Tu voto, para recuperar la democracia

Tu voto, para recuperar la democracia

“Recuperar la democracia implica mucho más que sostener procesos electorales. Supone restituir el funcionamiento de las instituciones, garantizar un equilibrio real de poderes y reconstruir la legitimidad del Estado. Exige, además, políticas públicas inclusivas”.

[ENTRE BRUJAS] A pocos días del 12 de abril, fecha de las elecciones generales, el Perú no se enfrenta a una jornada electoral ordinaria. Lo que está en juego es la posibilidad de iniciar un proceso de recuperación democrática tras años de deterioro institucional, debilitamiento del equilibrio de poderes y progresiva captura del Estado por sectores corruptos que se perpetúan en la política peruana.

En este contexto, durante los últimos meses ha cobrado visibilidad la campaña “Por estos no”, expresión de un legítimo hartazgo ciudadano frente a actores políticos vinculados a la corrupción, al oportunismo y a la falta de ética. Sin embargo, esta reacción, aunque necesaria, resulta insuficiente si no se acompaña de una mirada más amplia. Recuperar la democracia no pasa solo por excluir a determinados actores, sino por evitar que se reinstalen —con nuevos rostros o discursos— prácticas autoritarias, populistas o contrarias a los derechos humanos.

A estas alturas, no corresponde indicar por quién votar. Pero sí es imprescindible afirmar que el voto debe ser no solo estratégico, sino responsable. Responsable con un país que arrastra casi una década de inestabilidad política; con un Estado que enfrenta serias limitaciones frente al avance de economías ilegales y la criminalidad; y con una sociedad en la que las desigualdades estructurales —incluidas las de género— se han profundizado en un contexto de creciente vulnerabilidad.

Recuperar la democracia implica mucho más que sostener procesos electorales. Supone restituir el funcionamiento de las instituciones, garantizar un equilibrio real de poderes y reconstruir la legitimidad del Estado. Exige, además, políticas públicas inclusivas.

En los últimos años, junto con el deterioro institucional, se ha instalado un clima de desconfianza, miedo e individualismo. Los sectores que han contribuido a este escenario —debilitando la justicia, relativizando la corrupción o mostrando indiferencia frente a la vulneración de derechos— deben ser sancionados y una forma es no darles el voto.
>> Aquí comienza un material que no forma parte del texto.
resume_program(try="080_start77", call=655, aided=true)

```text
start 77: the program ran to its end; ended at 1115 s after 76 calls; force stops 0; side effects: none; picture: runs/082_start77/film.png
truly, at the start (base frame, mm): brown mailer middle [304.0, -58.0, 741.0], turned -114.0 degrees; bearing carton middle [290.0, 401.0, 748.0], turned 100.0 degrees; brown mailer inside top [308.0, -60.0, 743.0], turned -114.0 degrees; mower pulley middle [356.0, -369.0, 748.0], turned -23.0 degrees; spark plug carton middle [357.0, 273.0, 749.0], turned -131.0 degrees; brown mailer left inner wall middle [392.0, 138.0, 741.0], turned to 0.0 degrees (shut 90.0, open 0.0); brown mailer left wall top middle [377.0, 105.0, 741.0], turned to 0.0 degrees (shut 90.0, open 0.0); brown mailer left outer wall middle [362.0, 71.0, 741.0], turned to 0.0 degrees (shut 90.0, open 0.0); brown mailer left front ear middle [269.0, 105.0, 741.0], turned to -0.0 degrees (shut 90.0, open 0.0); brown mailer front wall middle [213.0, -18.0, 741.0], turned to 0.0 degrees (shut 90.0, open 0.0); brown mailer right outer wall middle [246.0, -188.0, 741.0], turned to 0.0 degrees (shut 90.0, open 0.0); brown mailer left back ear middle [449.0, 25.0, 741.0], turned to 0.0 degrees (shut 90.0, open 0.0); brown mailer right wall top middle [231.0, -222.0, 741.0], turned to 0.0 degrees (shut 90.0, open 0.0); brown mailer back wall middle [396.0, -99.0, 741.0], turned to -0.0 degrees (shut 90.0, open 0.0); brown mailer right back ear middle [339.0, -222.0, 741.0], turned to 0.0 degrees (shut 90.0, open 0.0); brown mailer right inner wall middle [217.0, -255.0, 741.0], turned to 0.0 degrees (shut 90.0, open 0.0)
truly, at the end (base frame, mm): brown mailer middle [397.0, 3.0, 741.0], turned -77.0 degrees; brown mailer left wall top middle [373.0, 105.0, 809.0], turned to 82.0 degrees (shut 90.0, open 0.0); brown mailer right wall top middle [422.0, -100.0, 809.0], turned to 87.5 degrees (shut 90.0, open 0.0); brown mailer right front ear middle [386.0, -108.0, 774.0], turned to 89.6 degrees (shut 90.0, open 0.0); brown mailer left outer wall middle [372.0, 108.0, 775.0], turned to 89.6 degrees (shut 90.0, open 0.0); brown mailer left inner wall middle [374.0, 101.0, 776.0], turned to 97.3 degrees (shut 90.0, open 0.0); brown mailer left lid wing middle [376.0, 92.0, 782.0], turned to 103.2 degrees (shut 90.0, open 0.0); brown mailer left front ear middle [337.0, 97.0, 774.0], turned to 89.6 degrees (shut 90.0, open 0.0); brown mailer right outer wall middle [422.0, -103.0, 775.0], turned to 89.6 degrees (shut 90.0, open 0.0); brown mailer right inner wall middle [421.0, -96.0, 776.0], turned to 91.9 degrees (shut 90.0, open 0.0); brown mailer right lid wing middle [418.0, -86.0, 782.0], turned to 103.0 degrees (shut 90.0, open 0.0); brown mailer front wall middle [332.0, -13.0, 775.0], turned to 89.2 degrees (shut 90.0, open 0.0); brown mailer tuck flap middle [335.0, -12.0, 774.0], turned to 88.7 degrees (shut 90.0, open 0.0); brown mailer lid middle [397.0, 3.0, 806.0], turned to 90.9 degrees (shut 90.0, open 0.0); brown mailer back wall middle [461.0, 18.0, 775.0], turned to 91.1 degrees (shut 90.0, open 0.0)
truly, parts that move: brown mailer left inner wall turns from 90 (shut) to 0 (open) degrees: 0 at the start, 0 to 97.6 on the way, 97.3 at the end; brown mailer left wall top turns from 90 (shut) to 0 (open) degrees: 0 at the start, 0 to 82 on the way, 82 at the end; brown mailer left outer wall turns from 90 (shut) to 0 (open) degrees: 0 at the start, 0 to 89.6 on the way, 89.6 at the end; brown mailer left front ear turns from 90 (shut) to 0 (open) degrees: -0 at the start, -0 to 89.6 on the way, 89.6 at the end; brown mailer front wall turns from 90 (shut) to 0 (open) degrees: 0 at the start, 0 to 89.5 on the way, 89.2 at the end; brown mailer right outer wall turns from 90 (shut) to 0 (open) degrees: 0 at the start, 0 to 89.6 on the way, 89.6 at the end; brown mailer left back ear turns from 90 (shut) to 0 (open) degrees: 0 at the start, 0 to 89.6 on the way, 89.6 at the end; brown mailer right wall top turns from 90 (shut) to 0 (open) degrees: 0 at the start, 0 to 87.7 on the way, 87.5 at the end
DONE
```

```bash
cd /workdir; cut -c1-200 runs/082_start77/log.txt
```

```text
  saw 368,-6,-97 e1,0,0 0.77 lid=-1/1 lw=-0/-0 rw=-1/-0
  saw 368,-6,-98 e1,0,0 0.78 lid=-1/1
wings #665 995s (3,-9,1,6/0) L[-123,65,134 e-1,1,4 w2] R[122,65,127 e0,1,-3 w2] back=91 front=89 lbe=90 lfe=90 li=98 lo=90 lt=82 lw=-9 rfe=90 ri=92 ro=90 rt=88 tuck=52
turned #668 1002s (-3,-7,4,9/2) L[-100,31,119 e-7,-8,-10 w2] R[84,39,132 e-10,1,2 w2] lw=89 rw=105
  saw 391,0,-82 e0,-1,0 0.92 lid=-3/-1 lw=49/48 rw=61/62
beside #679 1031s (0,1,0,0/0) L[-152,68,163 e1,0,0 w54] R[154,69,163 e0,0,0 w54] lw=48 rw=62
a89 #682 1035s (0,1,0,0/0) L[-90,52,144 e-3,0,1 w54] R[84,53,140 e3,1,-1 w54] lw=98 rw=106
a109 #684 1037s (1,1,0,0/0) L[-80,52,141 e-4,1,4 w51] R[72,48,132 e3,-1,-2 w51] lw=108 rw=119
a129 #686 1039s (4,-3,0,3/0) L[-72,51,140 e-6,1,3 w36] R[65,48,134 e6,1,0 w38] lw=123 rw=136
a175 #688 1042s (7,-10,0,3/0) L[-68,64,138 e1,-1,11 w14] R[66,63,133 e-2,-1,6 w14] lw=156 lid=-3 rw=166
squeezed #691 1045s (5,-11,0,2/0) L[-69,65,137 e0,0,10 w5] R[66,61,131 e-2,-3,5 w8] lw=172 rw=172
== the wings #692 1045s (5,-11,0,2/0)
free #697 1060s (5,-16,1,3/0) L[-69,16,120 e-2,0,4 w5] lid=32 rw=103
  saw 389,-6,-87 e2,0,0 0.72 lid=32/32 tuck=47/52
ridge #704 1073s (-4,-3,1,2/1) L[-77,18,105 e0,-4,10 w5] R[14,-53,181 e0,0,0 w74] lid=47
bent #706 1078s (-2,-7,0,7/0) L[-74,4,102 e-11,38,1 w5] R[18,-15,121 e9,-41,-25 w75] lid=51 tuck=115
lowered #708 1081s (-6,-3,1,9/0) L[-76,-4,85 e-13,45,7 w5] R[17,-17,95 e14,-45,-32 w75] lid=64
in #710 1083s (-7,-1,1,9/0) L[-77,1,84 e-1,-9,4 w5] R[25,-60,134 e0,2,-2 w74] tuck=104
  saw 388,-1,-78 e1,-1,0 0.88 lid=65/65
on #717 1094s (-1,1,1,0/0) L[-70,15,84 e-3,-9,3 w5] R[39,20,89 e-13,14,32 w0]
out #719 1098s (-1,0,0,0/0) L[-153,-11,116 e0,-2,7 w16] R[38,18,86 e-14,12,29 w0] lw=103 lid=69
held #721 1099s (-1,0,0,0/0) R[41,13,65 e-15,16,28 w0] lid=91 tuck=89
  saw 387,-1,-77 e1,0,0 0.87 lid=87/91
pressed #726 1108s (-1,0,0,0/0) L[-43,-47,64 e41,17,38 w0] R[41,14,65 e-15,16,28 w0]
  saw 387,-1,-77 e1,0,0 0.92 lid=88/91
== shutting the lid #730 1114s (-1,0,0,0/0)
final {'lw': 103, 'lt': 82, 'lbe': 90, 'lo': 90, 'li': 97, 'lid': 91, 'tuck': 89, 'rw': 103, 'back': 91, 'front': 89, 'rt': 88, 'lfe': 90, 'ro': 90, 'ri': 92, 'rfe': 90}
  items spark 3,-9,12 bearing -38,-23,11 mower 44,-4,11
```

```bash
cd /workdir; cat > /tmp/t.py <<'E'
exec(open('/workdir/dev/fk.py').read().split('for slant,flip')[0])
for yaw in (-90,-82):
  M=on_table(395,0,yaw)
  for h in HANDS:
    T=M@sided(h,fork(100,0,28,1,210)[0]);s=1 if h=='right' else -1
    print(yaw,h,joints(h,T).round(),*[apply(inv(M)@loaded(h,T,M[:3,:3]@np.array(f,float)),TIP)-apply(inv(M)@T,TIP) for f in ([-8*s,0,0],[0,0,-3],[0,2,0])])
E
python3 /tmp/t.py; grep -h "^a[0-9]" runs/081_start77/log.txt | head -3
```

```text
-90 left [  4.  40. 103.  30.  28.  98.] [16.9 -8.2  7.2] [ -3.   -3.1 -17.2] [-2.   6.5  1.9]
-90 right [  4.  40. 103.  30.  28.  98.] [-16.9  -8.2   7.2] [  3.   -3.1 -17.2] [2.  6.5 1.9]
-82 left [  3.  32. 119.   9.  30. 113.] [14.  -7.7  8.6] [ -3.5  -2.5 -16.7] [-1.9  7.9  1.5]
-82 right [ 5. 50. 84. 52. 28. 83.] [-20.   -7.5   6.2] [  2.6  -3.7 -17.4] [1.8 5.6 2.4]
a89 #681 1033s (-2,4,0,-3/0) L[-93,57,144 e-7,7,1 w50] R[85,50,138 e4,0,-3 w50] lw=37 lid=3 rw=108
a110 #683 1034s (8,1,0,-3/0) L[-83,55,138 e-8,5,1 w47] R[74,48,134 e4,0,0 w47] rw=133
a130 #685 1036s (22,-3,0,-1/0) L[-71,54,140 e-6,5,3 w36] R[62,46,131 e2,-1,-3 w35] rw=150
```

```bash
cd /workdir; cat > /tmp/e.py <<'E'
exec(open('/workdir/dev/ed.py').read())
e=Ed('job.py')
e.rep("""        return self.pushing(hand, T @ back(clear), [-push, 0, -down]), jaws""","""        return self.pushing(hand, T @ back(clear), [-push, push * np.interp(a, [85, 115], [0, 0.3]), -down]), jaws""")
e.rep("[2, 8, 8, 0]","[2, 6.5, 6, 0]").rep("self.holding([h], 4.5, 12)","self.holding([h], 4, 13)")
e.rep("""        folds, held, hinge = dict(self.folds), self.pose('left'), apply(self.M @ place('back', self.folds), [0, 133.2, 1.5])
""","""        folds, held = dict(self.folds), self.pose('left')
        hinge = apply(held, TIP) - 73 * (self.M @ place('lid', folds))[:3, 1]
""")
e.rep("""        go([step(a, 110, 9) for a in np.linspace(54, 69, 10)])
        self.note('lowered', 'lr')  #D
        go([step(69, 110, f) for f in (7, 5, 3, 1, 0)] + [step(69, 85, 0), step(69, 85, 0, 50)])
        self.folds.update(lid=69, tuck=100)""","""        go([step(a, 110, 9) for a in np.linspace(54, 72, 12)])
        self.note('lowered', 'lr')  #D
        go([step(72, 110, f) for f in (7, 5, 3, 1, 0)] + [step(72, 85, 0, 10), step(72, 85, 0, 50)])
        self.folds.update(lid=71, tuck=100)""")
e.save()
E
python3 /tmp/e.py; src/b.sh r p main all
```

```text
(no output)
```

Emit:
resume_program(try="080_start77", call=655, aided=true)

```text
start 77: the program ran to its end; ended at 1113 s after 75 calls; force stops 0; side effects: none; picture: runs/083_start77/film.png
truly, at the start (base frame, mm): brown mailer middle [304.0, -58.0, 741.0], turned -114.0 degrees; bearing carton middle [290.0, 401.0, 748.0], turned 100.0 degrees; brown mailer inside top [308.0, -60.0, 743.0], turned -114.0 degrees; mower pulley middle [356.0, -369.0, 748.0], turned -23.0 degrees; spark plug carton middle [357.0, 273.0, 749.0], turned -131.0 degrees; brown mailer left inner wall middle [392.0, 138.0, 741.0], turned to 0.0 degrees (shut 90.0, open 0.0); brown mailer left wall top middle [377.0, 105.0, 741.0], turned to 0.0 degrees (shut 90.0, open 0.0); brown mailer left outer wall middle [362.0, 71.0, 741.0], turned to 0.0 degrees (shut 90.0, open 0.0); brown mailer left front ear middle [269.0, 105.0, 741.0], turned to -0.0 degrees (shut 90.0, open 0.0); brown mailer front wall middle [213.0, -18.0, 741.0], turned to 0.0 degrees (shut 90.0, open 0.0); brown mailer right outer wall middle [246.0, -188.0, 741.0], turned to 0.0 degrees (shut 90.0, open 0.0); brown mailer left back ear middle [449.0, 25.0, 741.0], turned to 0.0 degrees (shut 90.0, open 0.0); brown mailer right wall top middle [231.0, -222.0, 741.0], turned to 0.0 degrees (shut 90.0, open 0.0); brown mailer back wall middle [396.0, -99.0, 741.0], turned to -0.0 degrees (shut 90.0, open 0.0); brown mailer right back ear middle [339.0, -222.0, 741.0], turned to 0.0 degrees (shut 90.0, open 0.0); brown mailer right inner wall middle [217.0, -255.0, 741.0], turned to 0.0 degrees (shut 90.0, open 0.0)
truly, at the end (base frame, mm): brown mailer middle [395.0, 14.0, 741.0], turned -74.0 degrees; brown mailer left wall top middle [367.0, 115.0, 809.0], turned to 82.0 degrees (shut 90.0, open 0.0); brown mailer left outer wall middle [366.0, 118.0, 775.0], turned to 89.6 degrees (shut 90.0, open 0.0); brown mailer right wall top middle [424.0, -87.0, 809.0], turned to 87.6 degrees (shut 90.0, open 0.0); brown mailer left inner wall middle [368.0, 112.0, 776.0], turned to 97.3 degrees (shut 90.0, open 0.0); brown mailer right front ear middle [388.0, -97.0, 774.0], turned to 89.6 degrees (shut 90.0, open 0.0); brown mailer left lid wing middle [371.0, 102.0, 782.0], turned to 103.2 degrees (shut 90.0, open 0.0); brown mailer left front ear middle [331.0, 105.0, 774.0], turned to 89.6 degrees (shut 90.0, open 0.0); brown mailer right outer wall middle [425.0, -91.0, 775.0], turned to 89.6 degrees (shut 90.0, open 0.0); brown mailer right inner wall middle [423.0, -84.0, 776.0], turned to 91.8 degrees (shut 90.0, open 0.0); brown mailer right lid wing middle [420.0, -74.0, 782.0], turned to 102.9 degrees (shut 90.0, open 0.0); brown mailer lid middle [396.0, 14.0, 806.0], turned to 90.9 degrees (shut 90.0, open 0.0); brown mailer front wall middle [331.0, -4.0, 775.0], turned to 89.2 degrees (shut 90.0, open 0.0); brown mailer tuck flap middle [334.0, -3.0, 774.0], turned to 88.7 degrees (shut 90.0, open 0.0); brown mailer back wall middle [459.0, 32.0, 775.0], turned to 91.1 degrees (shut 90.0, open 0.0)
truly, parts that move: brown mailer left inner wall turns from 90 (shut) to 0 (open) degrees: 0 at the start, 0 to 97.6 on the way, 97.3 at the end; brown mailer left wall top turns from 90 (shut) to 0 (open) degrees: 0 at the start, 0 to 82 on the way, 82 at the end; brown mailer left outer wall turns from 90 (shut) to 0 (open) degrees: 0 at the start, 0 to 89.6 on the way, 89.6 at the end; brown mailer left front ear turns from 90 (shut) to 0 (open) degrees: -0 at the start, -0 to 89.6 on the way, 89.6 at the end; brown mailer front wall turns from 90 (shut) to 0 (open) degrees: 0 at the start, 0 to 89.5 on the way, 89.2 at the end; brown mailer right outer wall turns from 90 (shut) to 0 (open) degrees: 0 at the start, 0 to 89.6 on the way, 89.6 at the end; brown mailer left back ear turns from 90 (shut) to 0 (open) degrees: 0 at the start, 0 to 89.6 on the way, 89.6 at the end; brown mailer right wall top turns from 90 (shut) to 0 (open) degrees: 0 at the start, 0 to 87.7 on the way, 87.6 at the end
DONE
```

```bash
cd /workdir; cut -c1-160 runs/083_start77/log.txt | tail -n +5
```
Esto incluye no solo a quienes forman parte de redes de poder más evidentes, sino también a quienes, desde discursos aparentemente renovados, reproducen prácticas autoritarias o desestiman principios básicos de derechos humanos. Pues son, más de lo mismo.

En ese sentido, los discursos racistas, clasistas o machistas, así como la descalificación sistemática de la disidencia, no son elementos menores. Son señales de proyectos políticos incompatibles con una democracia sustantiva. La recuperación democrática exige colocar en el centro la dignidad de las personas y la vigencia de sus derechos. La defensa de los derechos humanos, no es un tema menor, sino una condición esencial para reconstruir el país.

La seguridad se garantiza con políticas serias, inteligencia, con acceso a la justicia y erradicación de la impunidad. No con discursos populistas sin asidero real.

El proceso electoral del 12 de abril no resolverá por sí solo la crisis que atravesamos, pero sí puede marcar un punto de inflexión. Recuperar la democracia exige hoy algo más que participar: demanda un voto consciente, informado y ético, capaz de trazar límites claros frente al autoritarismo y la impunidad, y de abrir paso —aunque sea gradualmente— a una política basada en la responsabilidad pública, el respeto a los derechos y la posibilidad real de reconstruir lo común.

Tu voto por la presidencia, el senado y la diputación importa y de este depende recuperar el país de la garra de la corrupción, la demencia y el autoritarismo.